Good morning, RVA! It's 74 °F, and, yes, highs are back up in the burning-hot 90s. If you can make it past this weekend, through the seven levels of the candy cane forest, and to this coming Wednesday, you should get to relax in some cooler temperatures. I think we can do it!
Water cooler
John Reid Blackwell at the Richmond Times-Dispatch reports that it's getting harder to find same-day COVID-19 tests. This matches with what I've heard anecdotally, too: multiple-hour waits at urgent care providers, sold out at-home tests, and booked-up testing appointments at pharmacies. If you need to get tested for work or travel reasons, I'd budget a couple of extra days to make that happen. And, remember, you can always walk up to one of the Richmond and Henrico Health Districts' free community testing events held a couple time a week across the region.
Also COVID-related and also in the RTD, Jessica Nocera reports that SOL passing rates dropped during the pandemic. I don't think this is at all surprising, and I mostly link to it because I'm really interested in how we'll have to asterisk 2020 and 2021 in all sorts of datasets.
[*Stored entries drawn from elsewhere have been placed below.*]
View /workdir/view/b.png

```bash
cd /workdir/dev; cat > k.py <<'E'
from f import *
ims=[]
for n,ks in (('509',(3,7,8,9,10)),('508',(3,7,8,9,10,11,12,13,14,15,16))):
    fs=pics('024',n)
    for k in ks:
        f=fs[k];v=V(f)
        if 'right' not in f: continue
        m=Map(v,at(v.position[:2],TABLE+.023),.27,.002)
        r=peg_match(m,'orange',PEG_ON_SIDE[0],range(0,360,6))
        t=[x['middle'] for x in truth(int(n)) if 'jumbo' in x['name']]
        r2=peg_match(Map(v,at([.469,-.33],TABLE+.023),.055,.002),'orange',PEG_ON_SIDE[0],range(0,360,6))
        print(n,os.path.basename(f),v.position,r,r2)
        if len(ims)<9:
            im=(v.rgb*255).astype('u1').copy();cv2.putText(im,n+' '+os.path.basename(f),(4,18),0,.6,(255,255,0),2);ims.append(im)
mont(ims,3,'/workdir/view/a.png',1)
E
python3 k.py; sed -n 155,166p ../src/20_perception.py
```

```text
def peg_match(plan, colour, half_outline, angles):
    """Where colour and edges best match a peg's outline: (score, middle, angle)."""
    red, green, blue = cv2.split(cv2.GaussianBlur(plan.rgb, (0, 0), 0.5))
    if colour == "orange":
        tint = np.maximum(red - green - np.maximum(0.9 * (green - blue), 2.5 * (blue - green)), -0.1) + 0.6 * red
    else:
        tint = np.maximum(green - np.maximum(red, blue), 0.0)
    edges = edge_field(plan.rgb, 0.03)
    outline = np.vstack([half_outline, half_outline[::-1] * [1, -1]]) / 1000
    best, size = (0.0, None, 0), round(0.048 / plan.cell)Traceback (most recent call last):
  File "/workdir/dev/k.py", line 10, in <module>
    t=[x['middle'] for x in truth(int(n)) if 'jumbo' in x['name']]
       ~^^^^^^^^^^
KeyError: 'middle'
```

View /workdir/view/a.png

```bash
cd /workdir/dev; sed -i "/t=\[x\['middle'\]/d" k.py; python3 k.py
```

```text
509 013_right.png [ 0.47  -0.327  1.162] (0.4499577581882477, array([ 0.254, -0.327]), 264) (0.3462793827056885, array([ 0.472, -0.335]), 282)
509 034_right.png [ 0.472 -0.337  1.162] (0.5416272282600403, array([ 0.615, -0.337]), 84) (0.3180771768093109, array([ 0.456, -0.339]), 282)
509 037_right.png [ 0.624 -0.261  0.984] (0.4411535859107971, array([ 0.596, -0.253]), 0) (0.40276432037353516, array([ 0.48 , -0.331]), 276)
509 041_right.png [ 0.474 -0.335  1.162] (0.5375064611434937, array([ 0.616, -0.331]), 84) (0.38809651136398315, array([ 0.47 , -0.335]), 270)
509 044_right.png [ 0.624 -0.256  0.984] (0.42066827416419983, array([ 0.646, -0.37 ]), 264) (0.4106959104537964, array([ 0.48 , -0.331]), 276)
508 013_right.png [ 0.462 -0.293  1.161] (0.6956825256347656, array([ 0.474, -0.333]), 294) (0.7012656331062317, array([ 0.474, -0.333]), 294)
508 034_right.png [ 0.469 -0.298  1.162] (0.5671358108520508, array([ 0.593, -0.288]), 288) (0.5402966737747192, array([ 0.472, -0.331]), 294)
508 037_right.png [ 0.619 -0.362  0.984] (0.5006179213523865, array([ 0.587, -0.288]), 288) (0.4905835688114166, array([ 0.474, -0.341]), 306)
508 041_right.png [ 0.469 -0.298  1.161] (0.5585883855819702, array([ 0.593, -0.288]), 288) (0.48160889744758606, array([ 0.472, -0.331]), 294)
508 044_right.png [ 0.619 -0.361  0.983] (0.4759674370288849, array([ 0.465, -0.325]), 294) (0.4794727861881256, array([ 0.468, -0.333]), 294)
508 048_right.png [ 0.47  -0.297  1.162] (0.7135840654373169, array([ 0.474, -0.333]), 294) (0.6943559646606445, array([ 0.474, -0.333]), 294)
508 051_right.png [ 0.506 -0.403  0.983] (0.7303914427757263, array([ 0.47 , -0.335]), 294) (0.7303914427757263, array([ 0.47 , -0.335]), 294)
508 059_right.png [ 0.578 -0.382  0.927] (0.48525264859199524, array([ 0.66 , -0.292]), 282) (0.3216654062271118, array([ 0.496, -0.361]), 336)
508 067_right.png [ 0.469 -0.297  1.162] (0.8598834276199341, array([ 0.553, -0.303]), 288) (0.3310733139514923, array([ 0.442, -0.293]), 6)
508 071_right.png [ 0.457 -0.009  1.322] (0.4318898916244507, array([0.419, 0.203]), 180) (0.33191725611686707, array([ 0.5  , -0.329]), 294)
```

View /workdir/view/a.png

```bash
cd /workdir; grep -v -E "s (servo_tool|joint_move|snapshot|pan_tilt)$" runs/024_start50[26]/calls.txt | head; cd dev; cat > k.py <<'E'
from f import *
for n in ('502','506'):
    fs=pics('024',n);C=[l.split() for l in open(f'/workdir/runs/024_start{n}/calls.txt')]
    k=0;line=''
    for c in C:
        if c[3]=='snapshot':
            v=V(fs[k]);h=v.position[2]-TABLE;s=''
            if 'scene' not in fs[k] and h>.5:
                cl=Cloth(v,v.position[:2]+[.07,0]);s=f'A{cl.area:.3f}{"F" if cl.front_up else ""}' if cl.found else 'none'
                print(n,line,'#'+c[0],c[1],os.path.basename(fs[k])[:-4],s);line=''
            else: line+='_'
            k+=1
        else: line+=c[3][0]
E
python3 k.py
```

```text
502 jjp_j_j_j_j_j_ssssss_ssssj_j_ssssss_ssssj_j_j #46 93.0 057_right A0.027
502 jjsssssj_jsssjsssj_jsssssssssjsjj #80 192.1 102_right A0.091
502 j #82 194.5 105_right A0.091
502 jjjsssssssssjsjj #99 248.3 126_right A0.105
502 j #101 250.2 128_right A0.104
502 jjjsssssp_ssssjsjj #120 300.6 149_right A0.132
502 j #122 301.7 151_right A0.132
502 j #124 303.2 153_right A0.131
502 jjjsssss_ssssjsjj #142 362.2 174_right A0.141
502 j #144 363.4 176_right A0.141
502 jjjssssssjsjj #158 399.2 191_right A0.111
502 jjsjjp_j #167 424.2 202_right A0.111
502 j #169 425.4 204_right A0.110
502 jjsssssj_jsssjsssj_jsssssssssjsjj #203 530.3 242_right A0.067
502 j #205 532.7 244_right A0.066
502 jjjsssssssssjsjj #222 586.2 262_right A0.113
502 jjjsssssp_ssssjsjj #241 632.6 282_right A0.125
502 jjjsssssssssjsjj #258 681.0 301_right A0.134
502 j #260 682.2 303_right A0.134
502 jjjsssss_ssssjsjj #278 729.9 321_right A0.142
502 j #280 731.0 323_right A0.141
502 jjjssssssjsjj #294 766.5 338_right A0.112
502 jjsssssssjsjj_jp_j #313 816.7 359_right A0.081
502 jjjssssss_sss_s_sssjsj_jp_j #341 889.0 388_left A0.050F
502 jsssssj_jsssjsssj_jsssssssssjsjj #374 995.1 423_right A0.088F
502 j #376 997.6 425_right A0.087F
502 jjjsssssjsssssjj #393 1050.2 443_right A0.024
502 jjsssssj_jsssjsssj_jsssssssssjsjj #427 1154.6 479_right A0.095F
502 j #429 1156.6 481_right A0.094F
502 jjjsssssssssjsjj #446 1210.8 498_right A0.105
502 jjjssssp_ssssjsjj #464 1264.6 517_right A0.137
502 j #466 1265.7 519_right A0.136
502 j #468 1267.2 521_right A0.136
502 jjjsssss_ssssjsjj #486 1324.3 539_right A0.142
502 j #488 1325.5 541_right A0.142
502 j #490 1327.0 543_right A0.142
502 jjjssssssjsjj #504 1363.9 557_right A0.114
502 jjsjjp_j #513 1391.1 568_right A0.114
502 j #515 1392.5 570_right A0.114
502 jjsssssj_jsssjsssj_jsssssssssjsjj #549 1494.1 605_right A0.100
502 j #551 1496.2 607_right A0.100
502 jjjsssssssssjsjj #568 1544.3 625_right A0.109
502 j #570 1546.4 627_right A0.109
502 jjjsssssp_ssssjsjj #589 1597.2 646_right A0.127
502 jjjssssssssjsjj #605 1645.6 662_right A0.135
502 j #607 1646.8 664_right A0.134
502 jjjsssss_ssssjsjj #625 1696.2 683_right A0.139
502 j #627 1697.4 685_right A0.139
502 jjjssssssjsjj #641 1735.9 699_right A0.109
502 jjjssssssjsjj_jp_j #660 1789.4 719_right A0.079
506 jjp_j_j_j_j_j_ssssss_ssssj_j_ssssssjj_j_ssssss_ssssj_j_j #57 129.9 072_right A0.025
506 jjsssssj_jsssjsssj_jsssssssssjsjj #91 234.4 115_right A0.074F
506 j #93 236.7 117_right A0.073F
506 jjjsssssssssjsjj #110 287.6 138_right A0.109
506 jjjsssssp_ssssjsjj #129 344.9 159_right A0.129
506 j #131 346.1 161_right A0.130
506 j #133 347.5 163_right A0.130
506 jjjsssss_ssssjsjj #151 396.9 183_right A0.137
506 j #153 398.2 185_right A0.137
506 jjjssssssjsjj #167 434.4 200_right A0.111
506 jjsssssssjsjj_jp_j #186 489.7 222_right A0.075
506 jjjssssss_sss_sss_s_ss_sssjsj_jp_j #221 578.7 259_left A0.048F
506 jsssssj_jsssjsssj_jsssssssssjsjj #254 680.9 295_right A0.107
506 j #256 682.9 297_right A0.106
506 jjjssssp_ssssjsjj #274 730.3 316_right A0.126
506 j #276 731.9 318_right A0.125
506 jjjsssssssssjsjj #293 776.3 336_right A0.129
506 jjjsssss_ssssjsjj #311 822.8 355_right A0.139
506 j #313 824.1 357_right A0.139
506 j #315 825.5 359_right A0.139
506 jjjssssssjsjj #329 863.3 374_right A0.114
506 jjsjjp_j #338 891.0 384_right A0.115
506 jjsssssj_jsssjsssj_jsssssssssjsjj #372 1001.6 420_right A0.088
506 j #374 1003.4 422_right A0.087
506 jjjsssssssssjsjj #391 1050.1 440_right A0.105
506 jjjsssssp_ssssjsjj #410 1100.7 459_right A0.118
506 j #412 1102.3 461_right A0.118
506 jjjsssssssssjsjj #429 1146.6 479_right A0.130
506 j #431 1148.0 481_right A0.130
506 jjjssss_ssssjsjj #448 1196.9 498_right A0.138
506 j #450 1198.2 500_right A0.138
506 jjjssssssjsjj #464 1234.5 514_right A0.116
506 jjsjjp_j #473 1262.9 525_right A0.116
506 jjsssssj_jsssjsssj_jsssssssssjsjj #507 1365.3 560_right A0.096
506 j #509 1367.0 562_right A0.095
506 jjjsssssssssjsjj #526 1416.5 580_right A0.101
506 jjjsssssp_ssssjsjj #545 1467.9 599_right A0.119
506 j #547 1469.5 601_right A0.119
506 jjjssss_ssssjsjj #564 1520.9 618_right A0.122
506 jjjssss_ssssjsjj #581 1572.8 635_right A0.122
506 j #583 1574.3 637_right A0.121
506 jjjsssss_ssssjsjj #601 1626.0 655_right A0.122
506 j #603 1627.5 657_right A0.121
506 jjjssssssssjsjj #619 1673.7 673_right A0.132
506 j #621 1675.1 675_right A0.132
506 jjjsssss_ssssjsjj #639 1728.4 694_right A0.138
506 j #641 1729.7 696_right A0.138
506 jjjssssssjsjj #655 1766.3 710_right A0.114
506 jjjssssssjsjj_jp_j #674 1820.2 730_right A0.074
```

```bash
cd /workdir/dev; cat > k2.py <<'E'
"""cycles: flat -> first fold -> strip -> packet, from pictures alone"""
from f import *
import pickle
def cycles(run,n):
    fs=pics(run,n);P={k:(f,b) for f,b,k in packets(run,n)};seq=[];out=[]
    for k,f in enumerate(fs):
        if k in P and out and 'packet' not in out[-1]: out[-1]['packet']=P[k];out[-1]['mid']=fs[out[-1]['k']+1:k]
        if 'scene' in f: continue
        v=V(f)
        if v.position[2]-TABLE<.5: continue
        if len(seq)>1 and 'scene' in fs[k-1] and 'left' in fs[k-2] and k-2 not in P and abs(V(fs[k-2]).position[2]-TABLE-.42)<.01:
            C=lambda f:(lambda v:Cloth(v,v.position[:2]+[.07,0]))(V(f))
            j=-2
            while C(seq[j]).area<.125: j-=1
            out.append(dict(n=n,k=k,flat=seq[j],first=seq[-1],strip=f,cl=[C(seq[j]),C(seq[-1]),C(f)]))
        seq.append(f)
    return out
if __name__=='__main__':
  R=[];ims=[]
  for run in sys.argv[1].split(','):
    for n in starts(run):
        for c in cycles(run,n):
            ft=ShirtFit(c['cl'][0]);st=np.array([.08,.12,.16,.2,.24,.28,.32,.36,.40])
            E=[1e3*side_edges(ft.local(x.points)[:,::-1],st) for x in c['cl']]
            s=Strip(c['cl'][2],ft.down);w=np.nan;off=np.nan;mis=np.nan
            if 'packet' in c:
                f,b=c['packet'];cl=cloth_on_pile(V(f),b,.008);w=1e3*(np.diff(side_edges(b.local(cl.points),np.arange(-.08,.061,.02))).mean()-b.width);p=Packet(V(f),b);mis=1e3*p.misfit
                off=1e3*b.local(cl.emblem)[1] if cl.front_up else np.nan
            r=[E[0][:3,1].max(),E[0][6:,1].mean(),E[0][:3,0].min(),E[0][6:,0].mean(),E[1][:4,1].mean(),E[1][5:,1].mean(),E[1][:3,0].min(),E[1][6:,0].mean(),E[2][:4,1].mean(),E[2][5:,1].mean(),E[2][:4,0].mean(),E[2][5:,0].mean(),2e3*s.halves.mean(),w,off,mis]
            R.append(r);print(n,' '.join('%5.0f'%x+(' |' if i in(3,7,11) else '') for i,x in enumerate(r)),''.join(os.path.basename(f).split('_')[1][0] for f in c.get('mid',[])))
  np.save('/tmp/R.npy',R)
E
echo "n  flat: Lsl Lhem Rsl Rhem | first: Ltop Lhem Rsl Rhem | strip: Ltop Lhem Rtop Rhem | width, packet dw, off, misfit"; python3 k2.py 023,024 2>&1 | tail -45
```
Test scores are just the top of the asterisk iceberg!
Richmond BizSense's Jonathan Spiers has the details on this fun new plan from Virginia Union University: VUU is "expanding its academic offerings to include a hospitality management program that’s planned to be anchored with a new, student-run hotel next to the Carver neighborhood." The current plans will either raze or convert the cool brutalist C.D. King Hall on the southwest corner of Lombardy and Leigh into the hotel. Y'all know how I feel about weird, old, brutal buildings, and I really hope they can find some way to incorporate the existing structure. You should tap through and read the whole thing, because Spiers has more info on VUU's hospitality management program and some details on the University's other development projects in the area. I am pretty excited about the future of the Lombardy corridor—anchored at the southern end by the 12-story building going in at Broad, VUU in the middle, and Chamberlayne to the north. Could be cool!
Whittney Evans at VPM reports on the (small) rise in the number of children hospitalized in Virginia for eating too many edibles. First, don't leave your edible laying around if you have kids in the house! Second, I'm really interested in all of these other things Virginia Poison Control gets calls about kids eating: 43 calls for children eating marijuana edibles, 37 calls for detergent ingestion (Tide Pods), and 60 calls about battery ingestion. Small children are so charming, but they are always putting everything in their mouth and trying to find new ways to terrify their families.
The Wason Center at CNU released a general election poll yesterday that shows T-Mac 2.0 leading his republican challenger by nine points in the gubernatorial race, which is outside the margin of error. At this moment in time, Democrats lead down the entire ballot and "among likely voters on the generic ballot test for the House of Delegates." Obviously nothing is a done deal until the votes are counted (and not even then lately), but I will allow myself to unclench slightly.
This morning's longread
The Lithium Mine Versus the Wildflower
I think we'll have to make hard choices like this—endangered wildflower or lithium mine—more and more as we continue to remain complacent about climate change.
Lithium is abundant in the Earth’s crust, but there is rarely enough in one place to go to the trouble of digging it up. The element is most common near ancient volcanoes where rock has been formed by slow-cooling magma. In some places, the lithium from those volcanic rocks leaches out and finds its way into the water table, forming a brine that can be pumped from the ground and evaporated, leaving lithium-bearing compounds behind. Until recently, Australian rocks and Andean brines have supplied enough lithium to satisfy most of the world’s needs. But the scramble to shift from fossil fuels has inspired a search closer to home. The US has the fourth-largest lithium deposits in the world, most of them in Nevada, but only one active brine operation, located in the state’s Clayton Valley, immediately to the east of Rhyolite Ridge. In both places, the lithium is the product of explosive volcanic eruptions that took place about 6 million years ago.